Atalay, Türkiye'de kamu görevlilerinin örgütlenme ve toplu pazarlık haklarını düzenleyen 4688 sayılı Kanun kaynaklı sorunların olduğuna dikkat çekti. Kamu görevlilerinin örgütlenme özgürlüğüne ve sendika seçme hakkına tam olarak saygı gösterilmesi gerektiğini belirtti ve farklı gerekçelere dayalı ayrımcı uygulamalara son verilmesi gerektiğini vurguladı.

Atalay, Türkiye'nin geçtiğimiz yıl Cumhuriyetin 100. yılını kutladığını hatırlatarak, "Son 100 yılın yarısında, terör örgütleriyle mücadeleyle geçti. Ne yazık ki, bazı ileri düzeydeki ülkeler, bu örgütlere silah dahil olmak üzere çeşitli destekler sağlamaktadır. Günümüzde terör, uluslararası boyutta çözüm gerektiren bir sorun haline gelmiştir" şeklinde değerlendirmede bulundu.

'Uluslararası toplum katliamı izlemekle yetinmekte'

Atalay, çatışmaların hala birçok yerde devam ettiğine ve Orta Doğu'nun potansiyel olarak küresel bir savaş alanına dönüşebilecek bir kriz noktasına evrildiğine dikkat çekti.

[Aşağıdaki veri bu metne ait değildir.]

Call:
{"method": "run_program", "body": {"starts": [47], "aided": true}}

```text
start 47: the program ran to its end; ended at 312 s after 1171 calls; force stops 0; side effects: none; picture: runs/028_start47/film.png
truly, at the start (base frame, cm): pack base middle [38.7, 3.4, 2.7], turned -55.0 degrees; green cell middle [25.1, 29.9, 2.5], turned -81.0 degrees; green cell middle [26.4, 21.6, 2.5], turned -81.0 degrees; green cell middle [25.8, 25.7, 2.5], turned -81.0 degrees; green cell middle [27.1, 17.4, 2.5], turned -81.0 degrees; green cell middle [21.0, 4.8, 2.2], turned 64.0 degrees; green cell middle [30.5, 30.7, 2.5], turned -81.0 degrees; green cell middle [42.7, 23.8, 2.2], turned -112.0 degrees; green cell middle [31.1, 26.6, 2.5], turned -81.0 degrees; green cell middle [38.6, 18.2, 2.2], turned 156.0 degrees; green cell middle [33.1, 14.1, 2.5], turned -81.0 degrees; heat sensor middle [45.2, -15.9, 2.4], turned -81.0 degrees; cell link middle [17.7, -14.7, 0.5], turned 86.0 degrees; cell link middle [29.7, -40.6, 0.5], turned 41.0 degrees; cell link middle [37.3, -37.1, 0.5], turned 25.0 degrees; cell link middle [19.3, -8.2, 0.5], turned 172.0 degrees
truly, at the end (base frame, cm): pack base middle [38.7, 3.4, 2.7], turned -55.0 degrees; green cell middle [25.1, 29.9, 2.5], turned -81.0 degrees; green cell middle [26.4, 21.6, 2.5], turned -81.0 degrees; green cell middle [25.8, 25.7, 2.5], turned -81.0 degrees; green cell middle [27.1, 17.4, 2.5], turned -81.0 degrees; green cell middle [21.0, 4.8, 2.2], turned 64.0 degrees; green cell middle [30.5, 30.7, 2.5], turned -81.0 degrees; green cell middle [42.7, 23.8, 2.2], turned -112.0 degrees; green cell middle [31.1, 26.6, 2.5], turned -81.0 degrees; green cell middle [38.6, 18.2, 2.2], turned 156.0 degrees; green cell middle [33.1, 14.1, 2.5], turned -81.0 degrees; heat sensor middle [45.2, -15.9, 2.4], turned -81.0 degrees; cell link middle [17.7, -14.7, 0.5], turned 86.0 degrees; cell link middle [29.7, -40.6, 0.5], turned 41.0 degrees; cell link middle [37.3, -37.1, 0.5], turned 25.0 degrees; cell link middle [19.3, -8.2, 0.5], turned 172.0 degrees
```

Bugün Gazze'ye yönelik işgal operasyonunun 243. gününde bulunmaktayız. Filistinli işçiler ve halk, İsrail'in her türlü temel insan hakkını hiçe sayan acımasız saldırıları ve katliamlarıyla karşı karşıyadır. Uluslararası toplum ise bu katliamları sadece izlemekle yetinmektedir. Bu konuşmanın yapıldığı sırada; bebekler, çocuklar ve kadınlar da dahil olmak üzere masum siviller hayatlarını kaybetmeye devam etmektedir. Dünya genelinde öğrenciler Filistin'e destek gösterileri düzenlerken, buradaki katılımcılar da dahil olmak üzere sendikacılar olarak daha etkili bir tepki gösteremediğimizi fark ediyoruz. Filistin'deki ve dünyanın diğer bölgelerindeki savaşların ve işçi hak ihlallerinin sona ermesi için uluslararası topluma, konuşmanın ötesinde artık harekete geçme çağrısında bulunuyoruz.